Pakistan-based al-Qa'ida operative 'Ammar al-Baluchi is a member of an extended family of extremists that has spawned such notorious terrorists as his detained uncle and 11 September mastermind Khalid Shaykh Muhammad (KSM) and cousin and incarcerated World Trade Center bomber Ramzi Yousef. 'Ammar served as a key lieutenant for KSM during the operation on 11 September and subsequently assisted his uncle on various plots against the United States and United Kingdom.
'Ammar, who is 29 years old, spent most of his teen years in Iran before moving to the United Arab Emirates (UAE) to work as a computer programmer in Dubai in 1998, Even before this move, he was gradually being influenced by his extremist relatives to become involved in terrorism: his chief mentor was Ramzi Yousef, who taught him in the early 1990s in Iran about the importance of war against the West. 'Ammar volunteered his services to KSM in 1997, and during 2000-2001 played an important role helping facilitate the operation on 11 September by transferring money to US-based operatives and acting as a travel facilitator to hijackers transiting the UAE on their way from Pakistan to the United States.
After the collapse of the Taliban in Afghanistan in late 2001. 'Ammar assisted
KSM in organizing the movement of al-Qa'ida operatives and their families
to safehouses in Pakistan. KSM also directed him at the forefront of planning
for a variety of terrorist plots against the West, including:
NAME Ahmed Khalfan Ghailani PHONETICS geh-LAH-nee KEY ALIAS(ES) Haytham al-Kini AFFILIATION Al-Qa'ida NATIONALITY Tanzanian
An al-Qa'ida document forger and travel facilitator, Ahmed Khalfan Ghailani
-- known in al-Qa'ida circles as Haytham al-Kini -- rose in stature after
11 September 2001 to become one of al-Qa'ida's top forgers. Although Ghailani
was not directly involved in operational planning, he worked for the now-deceased
Hamza Rabi'a -- then al-Qa'ida's chief of external operations -- and forged
or altered passports for many al-Qa'ida members. Most of his work involved
substituting photos in passports and modifying visa stamps.

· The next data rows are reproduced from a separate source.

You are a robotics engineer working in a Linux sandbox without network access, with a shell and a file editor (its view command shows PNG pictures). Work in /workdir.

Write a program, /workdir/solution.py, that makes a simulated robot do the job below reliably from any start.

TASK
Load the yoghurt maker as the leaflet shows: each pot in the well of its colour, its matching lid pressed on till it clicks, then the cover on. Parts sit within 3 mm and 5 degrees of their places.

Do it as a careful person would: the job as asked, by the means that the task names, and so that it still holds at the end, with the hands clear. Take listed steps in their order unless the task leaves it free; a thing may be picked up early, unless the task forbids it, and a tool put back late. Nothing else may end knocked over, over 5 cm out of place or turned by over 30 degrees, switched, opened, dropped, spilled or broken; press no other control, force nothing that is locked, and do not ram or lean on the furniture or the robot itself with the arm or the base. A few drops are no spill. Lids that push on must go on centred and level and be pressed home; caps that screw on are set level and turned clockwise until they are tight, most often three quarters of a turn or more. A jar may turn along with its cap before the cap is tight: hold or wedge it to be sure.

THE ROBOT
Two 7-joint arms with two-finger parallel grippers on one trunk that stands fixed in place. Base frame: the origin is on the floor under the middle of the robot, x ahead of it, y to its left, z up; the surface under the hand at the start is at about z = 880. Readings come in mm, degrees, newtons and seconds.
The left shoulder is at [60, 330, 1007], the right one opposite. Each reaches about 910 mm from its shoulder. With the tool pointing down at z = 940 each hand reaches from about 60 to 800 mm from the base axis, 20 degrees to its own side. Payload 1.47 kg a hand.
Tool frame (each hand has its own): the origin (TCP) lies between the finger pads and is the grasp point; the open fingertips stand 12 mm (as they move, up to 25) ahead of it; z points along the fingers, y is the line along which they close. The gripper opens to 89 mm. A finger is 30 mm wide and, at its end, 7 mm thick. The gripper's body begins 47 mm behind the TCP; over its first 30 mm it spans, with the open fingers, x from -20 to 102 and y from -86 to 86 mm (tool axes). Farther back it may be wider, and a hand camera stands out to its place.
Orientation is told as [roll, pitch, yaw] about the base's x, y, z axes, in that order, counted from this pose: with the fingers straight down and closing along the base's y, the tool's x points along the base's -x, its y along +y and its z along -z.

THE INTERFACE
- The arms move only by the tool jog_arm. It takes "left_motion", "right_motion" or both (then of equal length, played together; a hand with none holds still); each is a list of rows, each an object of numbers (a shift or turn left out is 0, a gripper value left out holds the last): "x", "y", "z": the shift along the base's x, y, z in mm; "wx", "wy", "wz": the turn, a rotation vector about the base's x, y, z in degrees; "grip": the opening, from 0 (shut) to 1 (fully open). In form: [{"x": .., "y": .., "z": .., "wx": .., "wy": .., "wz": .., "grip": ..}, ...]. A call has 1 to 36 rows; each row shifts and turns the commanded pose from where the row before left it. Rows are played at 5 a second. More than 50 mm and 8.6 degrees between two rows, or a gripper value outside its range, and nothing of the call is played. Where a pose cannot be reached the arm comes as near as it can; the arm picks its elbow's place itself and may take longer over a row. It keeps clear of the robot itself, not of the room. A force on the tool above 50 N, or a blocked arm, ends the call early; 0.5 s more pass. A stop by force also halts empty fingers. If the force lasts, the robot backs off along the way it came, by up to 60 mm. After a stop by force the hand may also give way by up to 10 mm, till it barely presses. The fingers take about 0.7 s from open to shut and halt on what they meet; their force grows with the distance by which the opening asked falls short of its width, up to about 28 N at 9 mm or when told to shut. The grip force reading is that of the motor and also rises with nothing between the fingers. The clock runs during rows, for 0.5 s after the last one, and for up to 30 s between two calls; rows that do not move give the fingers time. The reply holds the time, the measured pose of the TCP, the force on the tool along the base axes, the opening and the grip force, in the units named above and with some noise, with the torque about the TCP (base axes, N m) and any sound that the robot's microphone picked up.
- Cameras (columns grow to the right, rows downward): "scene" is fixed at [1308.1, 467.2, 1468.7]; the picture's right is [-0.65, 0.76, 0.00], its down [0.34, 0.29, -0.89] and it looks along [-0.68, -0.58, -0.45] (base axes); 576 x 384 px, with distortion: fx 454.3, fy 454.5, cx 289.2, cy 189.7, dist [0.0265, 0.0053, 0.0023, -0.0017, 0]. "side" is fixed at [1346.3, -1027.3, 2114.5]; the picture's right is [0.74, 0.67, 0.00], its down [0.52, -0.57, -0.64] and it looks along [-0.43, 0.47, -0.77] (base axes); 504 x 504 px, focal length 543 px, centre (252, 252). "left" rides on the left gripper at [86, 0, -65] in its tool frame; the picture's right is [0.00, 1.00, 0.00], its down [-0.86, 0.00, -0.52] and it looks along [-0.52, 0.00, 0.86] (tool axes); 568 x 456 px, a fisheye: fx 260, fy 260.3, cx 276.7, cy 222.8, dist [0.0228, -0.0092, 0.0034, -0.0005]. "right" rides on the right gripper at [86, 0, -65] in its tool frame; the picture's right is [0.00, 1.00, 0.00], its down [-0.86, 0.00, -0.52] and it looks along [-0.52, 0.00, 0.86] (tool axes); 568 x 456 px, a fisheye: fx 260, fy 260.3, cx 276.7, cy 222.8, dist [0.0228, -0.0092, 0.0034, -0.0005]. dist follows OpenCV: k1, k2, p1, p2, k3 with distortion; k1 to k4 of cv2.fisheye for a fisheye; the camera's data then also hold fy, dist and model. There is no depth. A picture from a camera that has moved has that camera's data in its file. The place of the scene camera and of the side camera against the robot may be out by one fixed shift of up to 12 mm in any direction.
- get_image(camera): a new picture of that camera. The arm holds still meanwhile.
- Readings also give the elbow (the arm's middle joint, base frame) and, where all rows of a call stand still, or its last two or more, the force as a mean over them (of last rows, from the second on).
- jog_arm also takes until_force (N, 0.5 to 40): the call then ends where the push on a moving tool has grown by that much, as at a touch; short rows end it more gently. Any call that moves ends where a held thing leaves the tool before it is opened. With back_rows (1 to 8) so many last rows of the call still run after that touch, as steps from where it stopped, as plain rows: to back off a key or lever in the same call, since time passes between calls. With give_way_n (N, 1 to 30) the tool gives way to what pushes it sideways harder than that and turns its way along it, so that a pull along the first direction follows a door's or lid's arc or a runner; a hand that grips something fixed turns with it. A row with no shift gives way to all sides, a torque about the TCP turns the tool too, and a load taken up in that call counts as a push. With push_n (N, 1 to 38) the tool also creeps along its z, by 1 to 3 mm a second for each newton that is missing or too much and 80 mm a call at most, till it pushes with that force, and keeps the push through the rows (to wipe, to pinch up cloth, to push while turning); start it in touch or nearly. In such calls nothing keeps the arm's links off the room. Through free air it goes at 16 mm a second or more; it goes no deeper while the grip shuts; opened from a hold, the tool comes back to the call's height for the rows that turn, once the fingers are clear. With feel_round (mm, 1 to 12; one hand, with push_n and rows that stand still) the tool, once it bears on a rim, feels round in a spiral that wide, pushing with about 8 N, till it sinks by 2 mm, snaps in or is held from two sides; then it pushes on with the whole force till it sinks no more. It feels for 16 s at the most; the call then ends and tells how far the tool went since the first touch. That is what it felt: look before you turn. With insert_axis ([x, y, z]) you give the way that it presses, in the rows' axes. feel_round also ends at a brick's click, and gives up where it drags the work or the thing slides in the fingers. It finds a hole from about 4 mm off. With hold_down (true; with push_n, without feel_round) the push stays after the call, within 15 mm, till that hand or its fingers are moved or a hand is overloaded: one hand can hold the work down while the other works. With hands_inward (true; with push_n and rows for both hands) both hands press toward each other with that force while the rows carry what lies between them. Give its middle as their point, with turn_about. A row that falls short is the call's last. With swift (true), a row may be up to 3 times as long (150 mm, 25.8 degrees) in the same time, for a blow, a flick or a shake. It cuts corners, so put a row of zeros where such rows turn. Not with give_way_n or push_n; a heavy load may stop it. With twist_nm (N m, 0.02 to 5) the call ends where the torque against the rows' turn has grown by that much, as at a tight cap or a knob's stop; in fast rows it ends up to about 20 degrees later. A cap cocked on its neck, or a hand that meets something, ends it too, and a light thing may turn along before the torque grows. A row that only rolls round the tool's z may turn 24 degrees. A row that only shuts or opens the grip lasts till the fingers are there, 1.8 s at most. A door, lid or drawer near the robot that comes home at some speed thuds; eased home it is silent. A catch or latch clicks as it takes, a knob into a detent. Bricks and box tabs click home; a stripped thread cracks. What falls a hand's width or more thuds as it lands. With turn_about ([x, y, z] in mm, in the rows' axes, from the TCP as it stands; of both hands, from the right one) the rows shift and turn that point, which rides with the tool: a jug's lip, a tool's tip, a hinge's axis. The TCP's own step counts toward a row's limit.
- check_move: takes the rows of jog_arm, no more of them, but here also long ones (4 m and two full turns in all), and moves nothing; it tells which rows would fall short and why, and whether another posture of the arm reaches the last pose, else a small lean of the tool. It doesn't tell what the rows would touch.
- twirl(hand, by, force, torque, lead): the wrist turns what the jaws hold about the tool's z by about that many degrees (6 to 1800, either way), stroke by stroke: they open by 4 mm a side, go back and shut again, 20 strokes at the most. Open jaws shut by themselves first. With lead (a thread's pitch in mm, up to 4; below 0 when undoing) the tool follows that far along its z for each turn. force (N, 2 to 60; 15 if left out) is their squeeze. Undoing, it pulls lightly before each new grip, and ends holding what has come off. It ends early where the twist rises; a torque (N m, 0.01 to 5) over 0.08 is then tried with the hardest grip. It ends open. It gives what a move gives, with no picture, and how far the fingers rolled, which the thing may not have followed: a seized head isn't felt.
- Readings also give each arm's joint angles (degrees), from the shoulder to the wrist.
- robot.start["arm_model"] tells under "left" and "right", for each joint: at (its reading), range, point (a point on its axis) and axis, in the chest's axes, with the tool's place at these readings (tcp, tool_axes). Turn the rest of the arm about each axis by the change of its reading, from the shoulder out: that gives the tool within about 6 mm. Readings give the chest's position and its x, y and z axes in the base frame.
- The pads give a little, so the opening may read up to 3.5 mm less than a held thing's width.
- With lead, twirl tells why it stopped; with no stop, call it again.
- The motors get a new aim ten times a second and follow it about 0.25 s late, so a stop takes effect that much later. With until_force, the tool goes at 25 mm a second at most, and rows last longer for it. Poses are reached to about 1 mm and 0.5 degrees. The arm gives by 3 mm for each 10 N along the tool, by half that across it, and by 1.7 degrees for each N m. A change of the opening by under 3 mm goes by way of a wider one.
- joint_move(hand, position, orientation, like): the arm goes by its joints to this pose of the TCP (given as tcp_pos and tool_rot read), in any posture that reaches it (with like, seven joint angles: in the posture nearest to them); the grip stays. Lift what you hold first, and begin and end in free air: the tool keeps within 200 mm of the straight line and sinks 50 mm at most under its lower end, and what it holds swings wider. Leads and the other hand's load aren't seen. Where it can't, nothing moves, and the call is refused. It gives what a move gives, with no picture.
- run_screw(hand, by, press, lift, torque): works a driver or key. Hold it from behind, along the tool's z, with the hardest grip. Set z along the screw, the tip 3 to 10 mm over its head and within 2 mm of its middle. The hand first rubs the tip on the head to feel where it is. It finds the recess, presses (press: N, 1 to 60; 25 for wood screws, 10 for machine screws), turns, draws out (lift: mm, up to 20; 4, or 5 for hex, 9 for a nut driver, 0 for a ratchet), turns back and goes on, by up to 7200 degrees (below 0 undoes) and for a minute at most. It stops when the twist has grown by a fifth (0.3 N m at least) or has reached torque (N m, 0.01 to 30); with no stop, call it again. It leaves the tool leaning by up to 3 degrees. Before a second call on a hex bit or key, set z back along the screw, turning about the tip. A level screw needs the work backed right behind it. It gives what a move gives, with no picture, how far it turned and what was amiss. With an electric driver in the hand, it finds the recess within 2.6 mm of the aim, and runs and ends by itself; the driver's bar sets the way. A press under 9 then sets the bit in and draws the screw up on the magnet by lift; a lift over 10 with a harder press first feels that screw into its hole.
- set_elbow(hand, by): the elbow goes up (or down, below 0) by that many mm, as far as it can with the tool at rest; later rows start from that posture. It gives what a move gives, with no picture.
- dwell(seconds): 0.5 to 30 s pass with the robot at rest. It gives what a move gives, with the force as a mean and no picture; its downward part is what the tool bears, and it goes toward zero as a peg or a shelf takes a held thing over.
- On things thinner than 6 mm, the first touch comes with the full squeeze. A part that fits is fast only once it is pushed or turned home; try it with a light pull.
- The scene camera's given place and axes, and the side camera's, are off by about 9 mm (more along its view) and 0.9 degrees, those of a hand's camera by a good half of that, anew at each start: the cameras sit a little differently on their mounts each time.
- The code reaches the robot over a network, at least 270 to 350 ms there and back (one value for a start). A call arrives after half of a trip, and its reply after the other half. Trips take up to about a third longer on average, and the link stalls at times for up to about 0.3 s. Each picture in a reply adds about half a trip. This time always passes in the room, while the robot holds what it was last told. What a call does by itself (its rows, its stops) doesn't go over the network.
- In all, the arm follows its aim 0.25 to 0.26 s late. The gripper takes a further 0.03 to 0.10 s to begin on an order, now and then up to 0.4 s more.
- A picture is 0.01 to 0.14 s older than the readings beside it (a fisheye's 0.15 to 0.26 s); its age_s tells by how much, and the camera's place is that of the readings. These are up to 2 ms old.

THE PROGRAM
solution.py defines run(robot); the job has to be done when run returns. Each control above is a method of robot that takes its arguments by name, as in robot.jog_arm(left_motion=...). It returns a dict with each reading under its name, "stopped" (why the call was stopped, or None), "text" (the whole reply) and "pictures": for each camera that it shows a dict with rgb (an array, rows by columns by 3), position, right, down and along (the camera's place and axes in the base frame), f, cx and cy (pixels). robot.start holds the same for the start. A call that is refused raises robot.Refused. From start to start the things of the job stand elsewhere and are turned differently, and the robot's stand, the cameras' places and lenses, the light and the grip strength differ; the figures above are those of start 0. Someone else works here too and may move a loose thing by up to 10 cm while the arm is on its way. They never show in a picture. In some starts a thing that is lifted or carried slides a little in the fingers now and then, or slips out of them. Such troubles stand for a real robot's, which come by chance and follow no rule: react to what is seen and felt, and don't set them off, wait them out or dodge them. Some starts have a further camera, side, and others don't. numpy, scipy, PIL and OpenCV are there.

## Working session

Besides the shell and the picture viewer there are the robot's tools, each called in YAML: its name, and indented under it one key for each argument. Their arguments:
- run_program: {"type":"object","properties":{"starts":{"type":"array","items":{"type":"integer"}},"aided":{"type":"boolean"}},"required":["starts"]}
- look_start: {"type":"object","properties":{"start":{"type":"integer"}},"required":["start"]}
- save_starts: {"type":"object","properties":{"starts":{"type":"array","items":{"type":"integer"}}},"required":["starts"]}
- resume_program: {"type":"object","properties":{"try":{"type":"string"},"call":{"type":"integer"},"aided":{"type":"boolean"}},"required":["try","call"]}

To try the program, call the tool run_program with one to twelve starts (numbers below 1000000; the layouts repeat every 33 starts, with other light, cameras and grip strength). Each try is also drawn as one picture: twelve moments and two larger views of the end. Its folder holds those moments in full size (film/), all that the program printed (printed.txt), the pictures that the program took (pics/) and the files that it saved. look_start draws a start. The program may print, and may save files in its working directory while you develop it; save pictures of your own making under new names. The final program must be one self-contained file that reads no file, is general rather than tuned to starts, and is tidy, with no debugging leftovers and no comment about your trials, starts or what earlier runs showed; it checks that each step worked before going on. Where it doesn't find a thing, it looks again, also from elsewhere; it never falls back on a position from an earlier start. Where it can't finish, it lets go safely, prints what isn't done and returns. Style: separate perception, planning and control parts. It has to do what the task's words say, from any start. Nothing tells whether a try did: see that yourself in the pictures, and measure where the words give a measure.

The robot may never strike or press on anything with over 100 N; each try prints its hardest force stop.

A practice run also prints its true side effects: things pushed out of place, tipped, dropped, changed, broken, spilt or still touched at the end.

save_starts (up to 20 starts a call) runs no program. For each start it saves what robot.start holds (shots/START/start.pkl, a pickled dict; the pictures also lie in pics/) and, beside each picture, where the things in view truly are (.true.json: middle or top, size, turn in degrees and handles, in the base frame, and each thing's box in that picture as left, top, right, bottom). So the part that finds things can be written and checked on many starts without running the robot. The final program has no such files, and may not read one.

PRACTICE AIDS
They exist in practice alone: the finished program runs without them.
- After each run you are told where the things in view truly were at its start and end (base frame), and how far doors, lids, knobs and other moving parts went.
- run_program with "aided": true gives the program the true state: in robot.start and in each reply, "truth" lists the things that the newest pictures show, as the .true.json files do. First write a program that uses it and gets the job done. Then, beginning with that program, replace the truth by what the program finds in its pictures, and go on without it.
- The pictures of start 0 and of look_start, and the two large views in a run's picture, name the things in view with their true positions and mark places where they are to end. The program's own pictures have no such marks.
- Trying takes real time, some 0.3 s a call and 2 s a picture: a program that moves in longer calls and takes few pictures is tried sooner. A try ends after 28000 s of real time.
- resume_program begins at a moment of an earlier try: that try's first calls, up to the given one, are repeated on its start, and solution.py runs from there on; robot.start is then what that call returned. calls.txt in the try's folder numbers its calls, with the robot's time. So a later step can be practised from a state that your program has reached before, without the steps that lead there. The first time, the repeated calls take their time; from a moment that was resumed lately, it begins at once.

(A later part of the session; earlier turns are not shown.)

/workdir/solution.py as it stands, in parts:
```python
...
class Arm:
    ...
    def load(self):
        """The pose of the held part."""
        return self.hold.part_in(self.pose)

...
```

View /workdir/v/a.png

Ghailani, born around 1974 in Zanzibar, Tanzania.. is one of the FBI's Most
Wanted terrorists and has been indicted for his role in the East Africa Embassy
bombings on 7 August 1998. Ghailani, who knew many of the Africans involved
in the attacks, originally met one of the operatives, Fahid Muhammad Ali
Msalem, through a mutual friend; he later befriended the rest of the group
after he began traveling between Dar es Salaam, Tanzania, and Mombasa, Kenya,
transporting and selling various items and doing odd jobs. Msalem asked Ghailani
at various times to help the group purchase a truck, gas cylinders, and TNT
that would later be used to construct a car bomb, requests Ghailani
fulfilled.
NAME Hambali PHONETICS HAM-bali KEY ALIAS(ES) Riduan bin Isomuddin (true name), Encep Nurjaman AFFILIATION Jemaah Islamiya and al-Qa'ida NATIONALITY Born in Indonesia, ethnically Sudanese
Indonesian-born Riduan bin Isomuddin -- best known among extremists as Hambali -- was an operational mastermind in the Southeast Asia-based Islamic extremist group Jemaah Islamiya (JI) and also served as the main interface between JI and al-Qa'ida from 2000 until his capture in 2003. Hambali helped plan the first Bali bombings in 2002 that killed more than 200 persons and facilitated al-Qa'ida financing for the Jakarta Marriott Hotel bombing the following year. In late 2002, he also directed his subordinates Lillie and Zubair to case the British High Commission in Phnom Penh, Cambodia. Hambali was previously involved in the attempted assassination of the Philippine Ambassador to Indonesia in August 2000 and the bombings on Christmas Eve that year of some 30 churches across the archipelago. Hambali had longstanding ties to al-Qa'ida external operations chief Khalid Shaykh Muhammad (KSM). Before returning to Southeast Asia in December 2001, Hambali discussed operations with senior al-Qa'ida leaders regarding post-11 September attacks against US interests.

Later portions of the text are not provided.